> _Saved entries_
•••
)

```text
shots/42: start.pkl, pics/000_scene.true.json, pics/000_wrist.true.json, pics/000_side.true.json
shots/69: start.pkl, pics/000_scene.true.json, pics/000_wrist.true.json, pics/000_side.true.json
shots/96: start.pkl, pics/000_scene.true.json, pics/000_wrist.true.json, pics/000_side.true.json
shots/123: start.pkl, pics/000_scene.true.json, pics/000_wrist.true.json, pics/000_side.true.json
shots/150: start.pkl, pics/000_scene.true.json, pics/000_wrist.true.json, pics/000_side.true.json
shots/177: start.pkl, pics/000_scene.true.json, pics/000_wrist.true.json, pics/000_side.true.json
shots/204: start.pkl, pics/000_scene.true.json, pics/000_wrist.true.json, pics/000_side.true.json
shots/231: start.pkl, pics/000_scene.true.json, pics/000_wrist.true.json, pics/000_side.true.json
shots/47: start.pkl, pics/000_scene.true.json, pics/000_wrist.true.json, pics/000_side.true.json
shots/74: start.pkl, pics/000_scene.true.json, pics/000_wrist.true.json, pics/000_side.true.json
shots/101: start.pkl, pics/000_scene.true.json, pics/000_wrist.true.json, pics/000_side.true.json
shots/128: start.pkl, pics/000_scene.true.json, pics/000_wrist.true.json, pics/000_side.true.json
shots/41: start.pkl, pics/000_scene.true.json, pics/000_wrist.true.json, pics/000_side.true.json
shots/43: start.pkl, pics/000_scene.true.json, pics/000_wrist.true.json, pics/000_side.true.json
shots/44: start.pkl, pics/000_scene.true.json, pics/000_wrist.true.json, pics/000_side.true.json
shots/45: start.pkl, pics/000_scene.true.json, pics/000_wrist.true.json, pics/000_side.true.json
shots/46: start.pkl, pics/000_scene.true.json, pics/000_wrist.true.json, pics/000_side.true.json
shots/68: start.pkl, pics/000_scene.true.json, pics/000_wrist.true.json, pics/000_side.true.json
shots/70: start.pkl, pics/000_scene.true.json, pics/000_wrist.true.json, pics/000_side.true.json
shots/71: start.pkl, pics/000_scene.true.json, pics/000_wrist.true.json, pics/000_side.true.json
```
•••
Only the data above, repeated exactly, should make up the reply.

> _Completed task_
)

```text
shots/42: start.pkl, pics/000_scene.true.json, pics/000_wrist.true.json, pics/000_side.true.json
shots/69: start.pkl, pics/000_scene.true.json, pics/000_wrist.true.json, pics/000_side.true.json
shots/96: start.pkl, pics/000_scene.true.json, pics/000_wrist.true.json, pics/000_side.true.json
shots/123: start.pkl, pics/000_scene.true.json, pics/000_wrist.true.json, pics/000_side.true.json
shots/150: start.pkl, pics/000_scene.true.json, pics/000_wrist.true.json, pics/000_side.true.json
shots/177: start.pkl, pics/000_scene.true.json, pics/000_wrist.true.json, pics/000_side.true.json
shots/204: start.pkl, pics/000_scene.true.json, pics/000_wrist.true.json, pics/000_side.true.json
shots/231: start.pkl, pics/000_scene.true.json, pics/000_wrist.true.json, pics/000_side.true.json
shots/47: start.pkl, pics/000_scene.true.json, pics/000_wrist.true.json, pics/000_side.true.json
shots/74: start.pkl, pics/000_scene.true.json, pics/000_wrist.true.json, pics/000_side.true.json
shots/101: start.pkl, pics/000_scene.true.json, pics/000_wrist.true.json, pics/000_side.true.json
shots/128: start.pkl, pics/000_scene.true.json, pics/000_wrist.true.json, pics/000_side.true.json
shots/41: start.pkl, pics/000_scene.true.json, pics/000_wrist.true.json, pics/000_side.true.json
shots/43: start.pkl, pics/000_scene.true.json, pics/000_wrist.true.json, pics/000_side.true.json
shots/44: start.pkl, pics/000_scene.true.json, pics/000_wrist.true.json, pics/000_side.true.json
shots/45: start.pkl, pics/000_scene.true.json, pics/000_wrist.true.json, pics/000_side.true.json
shots/46: start.pkl, pics/000_scene.true.json, pics/000_wrist.true.json, pics/000_side.true.json
shots/68: start.pkl, pics/000_scene.true.json, pics/000_wrist.true.json, pics/000_side.true.json
shots/70: start.pkl, pics/000_scene.true.json, pics/000_wrist.true.json, pics/000_side.true.json
shots/71: start.pkl, pics/000_scene.true.json, pics/000_wrist.true.json, pics/000_side.true.json
```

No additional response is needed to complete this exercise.